Hi
I am looking at migrating a Cisco ASA to Meraki MX 250.
The current connection is ISP providing a managed firewall which is connected to our Cisco ASA. The ISP is natting the public IPs to our private IP on our Cisco ASA, which in turn are natted to internal hosts.
Can I check how I would achieve the same on the Meraki under 1:1 NAT.
The connection is as
Current
ASA ISP Firewall INT ---- ASA Customer Outside INT (in turn natted to internal hosts) - example below
ISP Public 1.1.1.1
Private IP 10.153.164.27 (ASA outside interface)
Internal 10.50.4.18
Proposed
ISP Firewall ---- MX250 Uplink 1 ---- Inside Hosts
The key thing is we need to maintain those IPs from ISP which are being natted. Should I just use the same 1:1 NAT as above. The Uplink Internet 1 IP address will be the same as it was it is on our Cisco ASA Outside Interface
Uplink IP 10.153.164.2
Public IP 10.153.164.27
LAN IP 10.50.4.18
Thanks in advance
Hi Steven,
I'm not sure I follow why it's different before and after.

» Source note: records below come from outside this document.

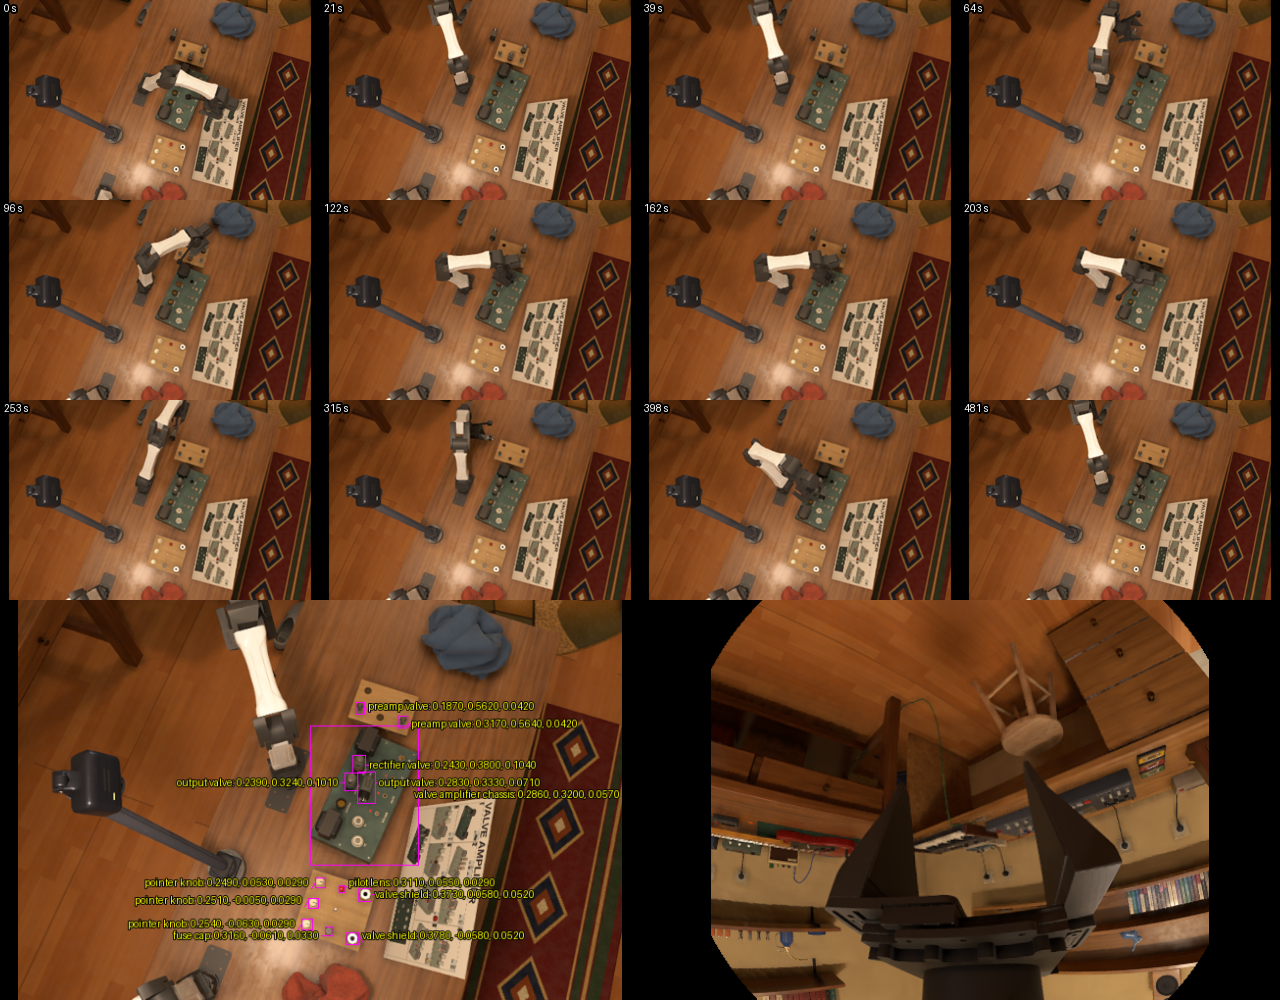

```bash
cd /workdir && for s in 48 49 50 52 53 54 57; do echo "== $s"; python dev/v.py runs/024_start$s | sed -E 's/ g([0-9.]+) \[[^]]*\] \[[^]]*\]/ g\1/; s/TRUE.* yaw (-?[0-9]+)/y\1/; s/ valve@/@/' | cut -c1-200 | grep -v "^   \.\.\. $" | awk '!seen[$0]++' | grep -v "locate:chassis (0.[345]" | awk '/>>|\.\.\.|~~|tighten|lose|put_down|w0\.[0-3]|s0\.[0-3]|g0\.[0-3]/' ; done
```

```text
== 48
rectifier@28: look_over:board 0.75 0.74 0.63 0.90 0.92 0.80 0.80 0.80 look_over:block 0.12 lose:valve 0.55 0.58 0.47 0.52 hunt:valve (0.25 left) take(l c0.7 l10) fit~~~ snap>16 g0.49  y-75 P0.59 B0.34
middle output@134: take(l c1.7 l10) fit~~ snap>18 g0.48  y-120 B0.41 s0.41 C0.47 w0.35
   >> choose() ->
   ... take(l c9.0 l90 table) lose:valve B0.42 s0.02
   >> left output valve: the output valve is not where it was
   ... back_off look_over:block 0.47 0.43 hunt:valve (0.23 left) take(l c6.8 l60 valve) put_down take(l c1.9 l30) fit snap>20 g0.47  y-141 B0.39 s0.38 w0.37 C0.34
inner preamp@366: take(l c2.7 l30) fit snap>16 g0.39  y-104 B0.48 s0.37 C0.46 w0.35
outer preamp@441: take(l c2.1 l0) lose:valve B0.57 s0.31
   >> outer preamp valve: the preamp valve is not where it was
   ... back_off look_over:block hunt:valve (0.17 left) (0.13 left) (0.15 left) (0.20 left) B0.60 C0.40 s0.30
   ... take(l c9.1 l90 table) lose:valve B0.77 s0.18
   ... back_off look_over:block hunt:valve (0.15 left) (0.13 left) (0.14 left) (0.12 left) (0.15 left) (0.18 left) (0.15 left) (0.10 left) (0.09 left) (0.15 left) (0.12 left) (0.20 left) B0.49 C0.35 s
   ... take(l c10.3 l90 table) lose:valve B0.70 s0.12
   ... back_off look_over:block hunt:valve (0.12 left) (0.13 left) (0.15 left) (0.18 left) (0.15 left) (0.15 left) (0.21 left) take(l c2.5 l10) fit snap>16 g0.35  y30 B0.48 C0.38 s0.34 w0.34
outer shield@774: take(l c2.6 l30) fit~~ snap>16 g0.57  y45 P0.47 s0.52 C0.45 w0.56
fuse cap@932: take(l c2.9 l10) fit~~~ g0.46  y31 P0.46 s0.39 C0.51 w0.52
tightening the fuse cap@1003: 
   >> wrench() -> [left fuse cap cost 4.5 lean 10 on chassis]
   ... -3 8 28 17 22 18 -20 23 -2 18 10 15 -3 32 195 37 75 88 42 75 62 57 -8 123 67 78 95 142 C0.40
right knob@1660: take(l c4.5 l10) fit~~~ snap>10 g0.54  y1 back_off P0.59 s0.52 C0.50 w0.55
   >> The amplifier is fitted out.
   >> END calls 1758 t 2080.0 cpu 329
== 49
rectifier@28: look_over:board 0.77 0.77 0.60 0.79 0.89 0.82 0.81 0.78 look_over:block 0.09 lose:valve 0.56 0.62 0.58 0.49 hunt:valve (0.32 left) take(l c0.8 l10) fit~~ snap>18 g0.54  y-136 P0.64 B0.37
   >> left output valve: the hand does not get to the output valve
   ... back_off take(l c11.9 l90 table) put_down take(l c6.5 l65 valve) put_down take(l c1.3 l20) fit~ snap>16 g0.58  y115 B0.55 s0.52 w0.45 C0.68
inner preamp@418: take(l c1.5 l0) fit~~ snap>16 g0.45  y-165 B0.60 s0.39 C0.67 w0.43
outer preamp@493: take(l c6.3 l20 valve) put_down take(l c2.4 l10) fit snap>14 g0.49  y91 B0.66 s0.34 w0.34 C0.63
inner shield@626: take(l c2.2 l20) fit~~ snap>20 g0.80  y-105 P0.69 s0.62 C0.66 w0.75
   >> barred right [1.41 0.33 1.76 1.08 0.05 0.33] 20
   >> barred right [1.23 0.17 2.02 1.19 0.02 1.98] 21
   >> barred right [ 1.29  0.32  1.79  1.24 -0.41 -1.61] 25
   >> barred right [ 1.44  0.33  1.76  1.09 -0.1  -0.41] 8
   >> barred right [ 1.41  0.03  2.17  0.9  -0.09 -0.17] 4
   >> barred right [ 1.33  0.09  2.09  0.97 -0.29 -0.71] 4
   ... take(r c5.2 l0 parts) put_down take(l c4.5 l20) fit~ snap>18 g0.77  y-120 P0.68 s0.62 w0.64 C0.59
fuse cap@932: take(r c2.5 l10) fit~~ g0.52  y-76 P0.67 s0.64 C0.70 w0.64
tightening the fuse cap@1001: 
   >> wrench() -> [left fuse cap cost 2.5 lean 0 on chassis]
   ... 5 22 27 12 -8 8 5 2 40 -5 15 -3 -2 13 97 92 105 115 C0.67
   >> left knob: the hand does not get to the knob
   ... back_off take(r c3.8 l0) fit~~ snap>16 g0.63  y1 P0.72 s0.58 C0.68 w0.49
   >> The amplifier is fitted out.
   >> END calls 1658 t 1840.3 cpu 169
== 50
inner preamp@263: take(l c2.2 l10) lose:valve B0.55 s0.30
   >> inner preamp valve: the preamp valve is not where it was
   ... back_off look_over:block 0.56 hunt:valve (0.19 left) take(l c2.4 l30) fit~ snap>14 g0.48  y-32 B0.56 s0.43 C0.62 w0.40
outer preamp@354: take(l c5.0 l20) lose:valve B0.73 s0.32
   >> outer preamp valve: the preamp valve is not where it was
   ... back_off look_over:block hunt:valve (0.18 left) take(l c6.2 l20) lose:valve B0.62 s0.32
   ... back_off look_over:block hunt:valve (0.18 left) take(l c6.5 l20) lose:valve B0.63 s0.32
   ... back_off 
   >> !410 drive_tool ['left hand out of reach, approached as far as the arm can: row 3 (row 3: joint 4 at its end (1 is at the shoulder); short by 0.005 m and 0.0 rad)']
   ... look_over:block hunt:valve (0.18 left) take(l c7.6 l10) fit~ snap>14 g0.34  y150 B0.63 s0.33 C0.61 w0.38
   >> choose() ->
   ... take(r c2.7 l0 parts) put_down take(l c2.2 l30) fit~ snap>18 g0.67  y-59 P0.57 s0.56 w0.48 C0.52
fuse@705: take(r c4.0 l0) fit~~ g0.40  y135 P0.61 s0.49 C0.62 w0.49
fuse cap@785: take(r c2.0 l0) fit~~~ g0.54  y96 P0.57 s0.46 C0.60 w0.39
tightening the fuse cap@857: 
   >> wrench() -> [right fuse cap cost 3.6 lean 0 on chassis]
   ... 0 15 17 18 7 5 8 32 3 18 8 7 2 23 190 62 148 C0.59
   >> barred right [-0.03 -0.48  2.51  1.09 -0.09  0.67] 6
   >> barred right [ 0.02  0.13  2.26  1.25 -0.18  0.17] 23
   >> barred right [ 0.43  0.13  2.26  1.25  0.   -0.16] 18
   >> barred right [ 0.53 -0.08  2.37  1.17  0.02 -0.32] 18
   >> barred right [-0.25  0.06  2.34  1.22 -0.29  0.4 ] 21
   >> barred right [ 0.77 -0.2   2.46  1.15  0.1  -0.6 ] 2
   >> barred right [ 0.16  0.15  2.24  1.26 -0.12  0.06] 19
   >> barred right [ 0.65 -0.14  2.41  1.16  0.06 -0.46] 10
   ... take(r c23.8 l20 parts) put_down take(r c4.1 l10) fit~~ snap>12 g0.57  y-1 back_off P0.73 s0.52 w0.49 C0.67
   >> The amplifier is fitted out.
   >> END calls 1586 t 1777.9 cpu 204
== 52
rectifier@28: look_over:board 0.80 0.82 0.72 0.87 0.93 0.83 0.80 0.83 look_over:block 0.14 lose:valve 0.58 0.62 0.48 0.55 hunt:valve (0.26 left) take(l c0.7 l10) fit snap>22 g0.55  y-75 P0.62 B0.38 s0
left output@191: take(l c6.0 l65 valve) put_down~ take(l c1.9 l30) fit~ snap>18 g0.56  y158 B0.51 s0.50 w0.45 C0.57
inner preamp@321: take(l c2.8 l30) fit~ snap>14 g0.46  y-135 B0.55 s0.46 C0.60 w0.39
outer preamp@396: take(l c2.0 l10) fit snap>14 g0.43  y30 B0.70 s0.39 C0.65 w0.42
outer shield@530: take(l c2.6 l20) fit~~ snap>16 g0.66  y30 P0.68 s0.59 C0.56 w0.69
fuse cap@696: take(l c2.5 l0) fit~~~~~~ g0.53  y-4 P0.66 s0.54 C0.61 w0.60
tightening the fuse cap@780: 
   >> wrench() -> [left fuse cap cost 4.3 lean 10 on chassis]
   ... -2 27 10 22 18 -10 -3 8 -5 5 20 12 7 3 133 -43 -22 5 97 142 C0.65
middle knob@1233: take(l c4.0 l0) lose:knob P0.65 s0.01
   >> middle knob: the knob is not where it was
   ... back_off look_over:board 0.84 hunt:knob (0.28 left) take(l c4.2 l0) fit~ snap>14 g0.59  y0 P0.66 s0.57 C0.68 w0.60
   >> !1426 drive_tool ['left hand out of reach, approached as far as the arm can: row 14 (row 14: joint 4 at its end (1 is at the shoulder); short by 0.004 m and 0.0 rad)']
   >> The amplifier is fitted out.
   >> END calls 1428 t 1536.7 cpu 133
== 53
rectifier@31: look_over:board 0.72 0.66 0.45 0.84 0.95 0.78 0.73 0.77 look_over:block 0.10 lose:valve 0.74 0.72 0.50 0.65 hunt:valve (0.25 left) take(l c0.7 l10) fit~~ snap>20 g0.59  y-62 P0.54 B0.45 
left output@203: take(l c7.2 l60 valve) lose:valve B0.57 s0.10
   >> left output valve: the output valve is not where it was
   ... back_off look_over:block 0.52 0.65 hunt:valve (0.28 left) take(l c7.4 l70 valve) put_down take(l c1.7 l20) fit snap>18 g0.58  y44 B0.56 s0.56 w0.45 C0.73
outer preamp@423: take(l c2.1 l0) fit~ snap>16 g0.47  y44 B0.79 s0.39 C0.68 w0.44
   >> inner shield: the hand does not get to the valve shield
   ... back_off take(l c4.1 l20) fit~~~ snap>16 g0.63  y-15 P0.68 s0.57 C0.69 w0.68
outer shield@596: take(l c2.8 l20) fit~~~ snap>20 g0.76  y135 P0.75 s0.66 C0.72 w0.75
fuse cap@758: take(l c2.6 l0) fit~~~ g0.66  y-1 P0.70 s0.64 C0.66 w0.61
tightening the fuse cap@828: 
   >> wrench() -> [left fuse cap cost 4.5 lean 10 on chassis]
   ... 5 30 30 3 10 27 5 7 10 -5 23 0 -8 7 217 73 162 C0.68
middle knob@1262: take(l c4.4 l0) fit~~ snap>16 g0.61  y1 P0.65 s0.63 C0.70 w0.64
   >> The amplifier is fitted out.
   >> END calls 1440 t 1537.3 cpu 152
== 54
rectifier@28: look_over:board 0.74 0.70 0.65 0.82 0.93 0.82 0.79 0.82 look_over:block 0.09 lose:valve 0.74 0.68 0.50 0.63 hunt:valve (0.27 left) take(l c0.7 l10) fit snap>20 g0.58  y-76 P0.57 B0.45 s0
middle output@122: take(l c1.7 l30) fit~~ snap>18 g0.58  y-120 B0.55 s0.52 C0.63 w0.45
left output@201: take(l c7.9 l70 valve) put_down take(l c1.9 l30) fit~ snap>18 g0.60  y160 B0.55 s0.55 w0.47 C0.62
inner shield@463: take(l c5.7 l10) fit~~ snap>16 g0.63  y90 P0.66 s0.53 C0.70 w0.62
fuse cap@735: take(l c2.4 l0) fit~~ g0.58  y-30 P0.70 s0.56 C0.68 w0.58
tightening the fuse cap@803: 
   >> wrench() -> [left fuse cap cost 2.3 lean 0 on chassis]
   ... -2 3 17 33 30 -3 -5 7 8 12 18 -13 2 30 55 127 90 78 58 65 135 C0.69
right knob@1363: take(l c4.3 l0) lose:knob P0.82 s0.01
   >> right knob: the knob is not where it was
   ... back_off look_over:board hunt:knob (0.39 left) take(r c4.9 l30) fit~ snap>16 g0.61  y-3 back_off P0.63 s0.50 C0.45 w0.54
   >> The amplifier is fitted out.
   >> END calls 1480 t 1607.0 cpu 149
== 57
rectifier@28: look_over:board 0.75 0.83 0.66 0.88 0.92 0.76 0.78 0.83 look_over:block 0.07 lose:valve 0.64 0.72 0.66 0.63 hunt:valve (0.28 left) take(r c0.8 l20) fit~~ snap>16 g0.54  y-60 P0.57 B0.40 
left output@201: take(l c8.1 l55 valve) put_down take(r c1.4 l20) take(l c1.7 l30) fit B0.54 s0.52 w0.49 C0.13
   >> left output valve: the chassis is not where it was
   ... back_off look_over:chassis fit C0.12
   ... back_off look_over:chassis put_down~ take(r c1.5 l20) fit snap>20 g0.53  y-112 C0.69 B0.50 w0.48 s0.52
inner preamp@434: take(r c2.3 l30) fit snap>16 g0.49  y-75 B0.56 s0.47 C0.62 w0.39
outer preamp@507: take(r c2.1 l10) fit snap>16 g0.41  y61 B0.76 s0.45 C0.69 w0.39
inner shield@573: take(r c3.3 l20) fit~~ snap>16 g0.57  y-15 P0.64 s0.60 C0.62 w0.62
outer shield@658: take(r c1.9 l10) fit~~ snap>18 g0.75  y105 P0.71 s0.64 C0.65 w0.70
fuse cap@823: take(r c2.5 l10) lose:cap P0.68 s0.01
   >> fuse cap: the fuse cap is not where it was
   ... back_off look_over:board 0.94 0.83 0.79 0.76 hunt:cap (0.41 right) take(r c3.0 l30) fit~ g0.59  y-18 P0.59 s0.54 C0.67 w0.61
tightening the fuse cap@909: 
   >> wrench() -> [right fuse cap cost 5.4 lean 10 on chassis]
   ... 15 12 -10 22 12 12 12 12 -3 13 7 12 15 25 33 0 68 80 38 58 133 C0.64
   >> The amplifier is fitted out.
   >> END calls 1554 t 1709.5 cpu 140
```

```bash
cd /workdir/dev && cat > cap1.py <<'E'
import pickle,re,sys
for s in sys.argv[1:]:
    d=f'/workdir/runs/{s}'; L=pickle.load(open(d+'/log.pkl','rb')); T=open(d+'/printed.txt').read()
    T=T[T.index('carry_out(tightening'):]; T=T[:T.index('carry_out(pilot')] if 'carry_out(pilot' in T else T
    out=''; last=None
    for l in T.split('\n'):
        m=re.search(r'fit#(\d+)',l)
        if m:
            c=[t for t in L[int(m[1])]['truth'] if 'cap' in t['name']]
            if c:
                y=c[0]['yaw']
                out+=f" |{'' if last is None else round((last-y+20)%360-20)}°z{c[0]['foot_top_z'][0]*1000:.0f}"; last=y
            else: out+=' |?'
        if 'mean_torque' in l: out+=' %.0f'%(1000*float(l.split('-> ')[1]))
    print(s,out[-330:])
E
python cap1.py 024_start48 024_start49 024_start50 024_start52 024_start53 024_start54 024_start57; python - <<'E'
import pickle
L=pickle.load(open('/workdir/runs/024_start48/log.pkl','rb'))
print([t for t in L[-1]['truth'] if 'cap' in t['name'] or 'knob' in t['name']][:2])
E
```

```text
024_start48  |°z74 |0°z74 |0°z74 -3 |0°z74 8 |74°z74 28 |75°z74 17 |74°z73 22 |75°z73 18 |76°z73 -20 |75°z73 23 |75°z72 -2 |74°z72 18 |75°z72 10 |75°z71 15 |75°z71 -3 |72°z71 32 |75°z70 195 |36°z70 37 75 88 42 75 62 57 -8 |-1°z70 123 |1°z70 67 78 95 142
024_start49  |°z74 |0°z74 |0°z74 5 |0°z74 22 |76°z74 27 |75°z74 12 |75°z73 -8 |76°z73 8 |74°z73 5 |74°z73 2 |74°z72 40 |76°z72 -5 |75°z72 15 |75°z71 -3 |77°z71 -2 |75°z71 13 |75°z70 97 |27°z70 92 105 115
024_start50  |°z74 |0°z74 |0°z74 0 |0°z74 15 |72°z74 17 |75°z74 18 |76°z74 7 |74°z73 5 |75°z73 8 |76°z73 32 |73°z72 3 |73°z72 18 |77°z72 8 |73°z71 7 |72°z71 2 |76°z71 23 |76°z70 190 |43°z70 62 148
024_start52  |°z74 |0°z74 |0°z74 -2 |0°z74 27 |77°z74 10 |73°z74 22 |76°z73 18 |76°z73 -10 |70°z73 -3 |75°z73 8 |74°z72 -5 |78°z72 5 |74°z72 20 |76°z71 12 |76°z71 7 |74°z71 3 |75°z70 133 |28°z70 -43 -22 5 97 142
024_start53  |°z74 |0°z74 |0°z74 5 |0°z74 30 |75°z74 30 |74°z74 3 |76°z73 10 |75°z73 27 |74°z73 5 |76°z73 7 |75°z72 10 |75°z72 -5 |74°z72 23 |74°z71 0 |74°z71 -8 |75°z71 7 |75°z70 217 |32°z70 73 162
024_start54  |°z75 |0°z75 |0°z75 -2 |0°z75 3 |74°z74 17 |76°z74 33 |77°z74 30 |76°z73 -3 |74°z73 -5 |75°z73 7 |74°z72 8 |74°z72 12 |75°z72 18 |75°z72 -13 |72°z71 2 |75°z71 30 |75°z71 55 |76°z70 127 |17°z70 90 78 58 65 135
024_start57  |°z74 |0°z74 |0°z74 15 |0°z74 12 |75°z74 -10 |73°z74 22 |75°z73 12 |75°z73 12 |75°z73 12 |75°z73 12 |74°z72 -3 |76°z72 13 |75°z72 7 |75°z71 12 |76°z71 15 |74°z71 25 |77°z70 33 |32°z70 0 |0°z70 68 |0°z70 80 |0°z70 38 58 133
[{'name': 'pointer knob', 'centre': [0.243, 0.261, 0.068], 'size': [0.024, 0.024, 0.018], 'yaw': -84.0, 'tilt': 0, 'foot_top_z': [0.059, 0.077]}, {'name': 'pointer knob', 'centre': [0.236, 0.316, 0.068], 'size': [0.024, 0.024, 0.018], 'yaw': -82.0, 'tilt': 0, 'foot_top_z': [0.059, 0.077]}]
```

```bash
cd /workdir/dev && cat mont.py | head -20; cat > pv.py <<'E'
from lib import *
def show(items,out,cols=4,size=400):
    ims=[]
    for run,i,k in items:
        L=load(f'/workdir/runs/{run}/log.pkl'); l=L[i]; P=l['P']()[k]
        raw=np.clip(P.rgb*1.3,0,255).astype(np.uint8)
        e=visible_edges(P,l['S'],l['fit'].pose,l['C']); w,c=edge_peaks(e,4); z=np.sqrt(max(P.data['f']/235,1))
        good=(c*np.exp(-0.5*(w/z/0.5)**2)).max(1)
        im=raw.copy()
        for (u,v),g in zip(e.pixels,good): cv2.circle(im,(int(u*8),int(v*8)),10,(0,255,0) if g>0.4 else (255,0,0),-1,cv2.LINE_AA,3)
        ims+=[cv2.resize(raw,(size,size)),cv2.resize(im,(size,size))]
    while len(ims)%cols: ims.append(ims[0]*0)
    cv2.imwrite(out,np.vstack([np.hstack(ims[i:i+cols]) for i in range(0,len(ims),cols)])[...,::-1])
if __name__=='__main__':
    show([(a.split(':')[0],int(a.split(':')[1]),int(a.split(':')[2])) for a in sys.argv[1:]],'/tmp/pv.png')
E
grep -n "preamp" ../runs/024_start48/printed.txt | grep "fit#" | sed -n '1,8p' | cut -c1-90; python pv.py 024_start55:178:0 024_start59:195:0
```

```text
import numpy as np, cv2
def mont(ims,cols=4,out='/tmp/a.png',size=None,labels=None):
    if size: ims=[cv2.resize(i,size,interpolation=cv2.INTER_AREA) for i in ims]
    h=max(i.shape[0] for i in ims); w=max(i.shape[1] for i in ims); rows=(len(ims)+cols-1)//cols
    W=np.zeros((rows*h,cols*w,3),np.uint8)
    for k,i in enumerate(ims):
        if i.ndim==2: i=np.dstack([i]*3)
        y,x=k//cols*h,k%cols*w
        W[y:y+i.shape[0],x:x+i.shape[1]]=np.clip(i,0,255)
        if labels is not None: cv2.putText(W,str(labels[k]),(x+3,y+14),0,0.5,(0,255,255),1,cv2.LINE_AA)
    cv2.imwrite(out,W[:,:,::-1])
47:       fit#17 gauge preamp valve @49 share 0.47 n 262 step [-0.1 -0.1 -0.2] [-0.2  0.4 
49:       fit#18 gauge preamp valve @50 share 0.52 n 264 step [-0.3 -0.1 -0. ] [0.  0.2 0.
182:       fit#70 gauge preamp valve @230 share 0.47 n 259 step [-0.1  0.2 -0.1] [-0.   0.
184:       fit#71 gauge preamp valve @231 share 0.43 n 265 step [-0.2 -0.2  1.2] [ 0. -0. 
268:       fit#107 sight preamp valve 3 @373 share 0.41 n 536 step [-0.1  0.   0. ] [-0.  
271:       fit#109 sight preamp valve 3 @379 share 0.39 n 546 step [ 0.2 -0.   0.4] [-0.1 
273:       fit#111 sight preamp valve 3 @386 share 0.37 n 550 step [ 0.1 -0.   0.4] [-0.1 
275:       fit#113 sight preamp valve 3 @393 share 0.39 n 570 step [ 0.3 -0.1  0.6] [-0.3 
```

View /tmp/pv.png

You have 1 x public IP from the ISP
They hand off a link to you from their manage firewall (on private IP's)
They are doing a 1:1 NAT from the public IP to the private IP of your ASA external interface
You are doing a 1:1 NAT on the ASA from external to internal
You seem to have a second IP in the mix on the proposed MX - like the ISP may be natting multiple public IP's to you perhaps?
Is something changing on that front, or you want to just do like for like?
Cheers,
Tim
Thanks for responding.
What you have summarised there is correct.
The ISP firewall has the Public IP, from their FW appliance to ours hand-off to a static private IP(outside interface). They are then natting multiple public IPs from their firewall to ours.
I guess my question is should I just do the same on the MX:
WAN-IP will become the old ASA Static private IP (connected to the ISP interface)
Now when it comes to natting public IP addresses do I just use 1:1 NAT.
For instance this is our the Cisco ASA
Public Service1.1.1.1 (via the ISP Firewall)
Private IP 2.2.2.2 (natted to a host on our outside interface)
Private IP 3.3.3.3 (natted to a host on the inside network)
Public IP 1.1.1.2 (via the ISP Firewall)
Private IP 2.2.2.3 (natted to a host on our outside interface)
Private IP 3.3.3.4 (natted to a host on the inside network)
Apologies sent this too quick.
We wont be natting the MX IP, only the range of IPs within a subnet which is to be used for those outside services. using this as an example
ISP IP 1.1.1.254
WAN-IP 1.1.1.1
So this is what we want to achieve with the above on the MX.
Thanks
I know that is of no help to you now, but IPV6 would fix all this craziness.
Meraki! Are you listening? This is a use case for IPV6! No Natting!
I don't know if you can 1:1 NAT the IP address on the actual MX WAN interface, but you can 1:1 NAT any other IP address in that subnet that the WAN interface is in (except for the ISP address, of course).
Ah yes, just tried - it won't let you forward that as 1:1.
Cheers,
Tim.
but No-NAT?
I considered using No-NAT but ended up configuring the next device up the line to just pass everything through without NATting.